Tra le tante parole pronunciate nelle relazioni dell’inaugurazione dell’Anno giudiziario 2017 in Cassazione ha fatto notizia l’accenno del Primo presidente Canzio al cosiddetto processo mediatico. Un invito alla sobrietà a Pm e avvocati il suo, letto da molti come una sana autocritica della magistratura contro il rischio delle fughe di notizie e contro il pericolo di dare il “la” a processi prematuri e sommari sui media prima che in aula.
Ben vengano quelle parole, sono un sano invito alla sobrietà che fa bene a tutti. Perché il processo mediatico, quando tarato più sull’emotività che sulla comprensione dei fatti, è un problema reale, che rischia di generare confusione nella cittadinanza e di esercitare una pressione indebita sul processo reale. Anche se va detto, e il presidente Canzio lo sa bene quanto noi, che il “processo mediatico” è l’esito di molti fattori e che il primo di questi, al momento ineliminabile, è la distanza siderale (destinata ad allargarsi) tra i tempi della giustizia e quelli dell’informazione: i processi durano anni, le notizie con Internet ormai vivono poche ore, e, per quanto auspicabile dal punto di vista del giudice che deve decidere, sarebbe impensabile un silenzio che duri anni su fatti di interesse pubblico e su atti ormai pubblici in quanto noti alle parti.

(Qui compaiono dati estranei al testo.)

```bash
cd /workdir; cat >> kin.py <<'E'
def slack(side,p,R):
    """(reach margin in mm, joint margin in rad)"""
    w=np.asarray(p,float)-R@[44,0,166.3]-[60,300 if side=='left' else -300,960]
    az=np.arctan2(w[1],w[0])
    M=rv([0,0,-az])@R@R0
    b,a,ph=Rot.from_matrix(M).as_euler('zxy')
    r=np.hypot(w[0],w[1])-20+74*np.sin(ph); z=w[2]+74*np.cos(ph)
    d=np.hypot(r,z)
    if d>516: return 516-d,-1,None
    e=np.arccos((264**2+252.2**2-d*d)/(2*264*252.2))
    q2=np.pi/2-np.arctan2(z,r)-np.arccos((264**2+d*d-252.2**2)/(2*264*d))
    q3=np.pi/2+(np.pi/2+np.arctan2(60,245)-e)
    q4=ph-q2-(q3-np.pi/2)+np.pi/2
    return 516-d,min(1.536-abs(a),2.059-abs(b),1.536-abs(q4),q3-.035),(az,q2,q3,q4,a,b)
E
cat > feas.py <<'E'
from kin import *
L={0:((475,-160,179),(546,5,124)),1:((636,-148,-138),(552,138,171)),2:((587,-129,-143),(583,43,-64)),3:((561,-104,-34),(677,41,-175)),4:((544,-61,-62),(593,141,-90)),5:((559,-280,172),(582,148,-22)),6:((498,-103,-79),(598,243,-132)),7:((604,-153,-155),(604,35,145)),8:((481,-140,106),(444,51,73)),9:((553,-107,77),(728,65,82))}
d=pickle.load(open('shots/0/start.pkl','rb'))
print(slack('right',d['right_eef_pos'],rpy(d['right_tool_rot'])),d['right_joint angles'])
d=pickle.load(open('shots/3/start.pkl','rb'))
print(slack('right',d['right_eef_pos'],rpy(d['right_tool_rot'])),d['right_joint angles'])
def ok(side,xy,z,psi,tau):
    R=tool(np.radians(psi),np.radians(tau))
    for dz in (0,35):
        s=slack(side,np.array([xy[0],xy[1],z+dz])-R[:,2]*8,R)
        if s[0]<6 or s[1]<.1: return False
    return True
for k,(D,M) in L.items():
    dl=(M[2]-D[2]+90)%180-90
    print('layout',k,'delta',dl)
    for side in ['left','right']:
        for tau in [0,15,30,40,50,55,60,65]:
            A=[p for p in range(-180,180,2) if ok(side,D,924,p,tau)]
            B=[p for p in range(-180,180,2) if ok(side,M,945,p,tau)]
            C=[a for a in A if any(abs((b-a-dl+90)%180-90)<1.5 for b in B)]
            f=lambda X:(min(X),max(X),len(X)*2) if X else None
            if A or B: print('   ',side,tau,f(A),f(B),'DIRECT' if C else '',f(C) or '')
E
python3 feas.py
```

E ci si chiede se non abbia ragione Luigi Ferrarella, tra i più esperti e corretti cronisti giudiziari, quando ripete che consentire alla stampa di accedere in tutta trasparenza, e in modo identico per tutti, agli atti non più formalmente segreti, potrebbe essere un antidoto contro i rapporti interessati tra media e singoli avvocati e Pm. Una questione anche di trasparenza e di controllo, se è vero che la riforma del Codice di Procedura penale del 1989 ha scelto di uscire dal procedimento inquisitorio precedente molto più segreto, anche per meglio garantire gli imputati. Non solo, quanto ci vorrà perché, accanto alla comunicazione di un dispositivo di sentenza, i giudici diano almeno una traccia scarna del ragionamento su cui poggia la decisione? Sarebbe già un grande aiuto per i media ed eviterebbe le illazioni che, in casi di interesse pubblico, sempre si frappongono tra la pronuncia di assoluzione e di colpevolezza e le motivazioni che arrivano 90 giorni dopo. Si tratta di bilanciare l’articolo 21 della Costituzione (libertà di informazione e diritto dei cittadini a essere tempestivamente informati) e articolo 111 (diritto al giusto processo e alla presunzione di innocenza): il farlo implica (implicherebbe) un maggiore senso di responsabilità da parte di tutti (magistrati, avvocati, giornalisti, conduttori dell’intrattenimento televisivo, pubblico).
Anche del pubblico sì: perché finché chi legge e ascolta, in tema di giustizia, continuerà a premiare le emozioni forti anziché lo sforzo di spiegare le cose, avremo sempre trasmissioni Tv che alzano il tasso dell’emotività e parti del processo che vi si prestano, fino alla degenerazione (è capitato) di avvocati che trattano “prezzi” di ospitate televisive e/o interviste per parenti di persone coinvolte a vario titolo in processi che fanno audience.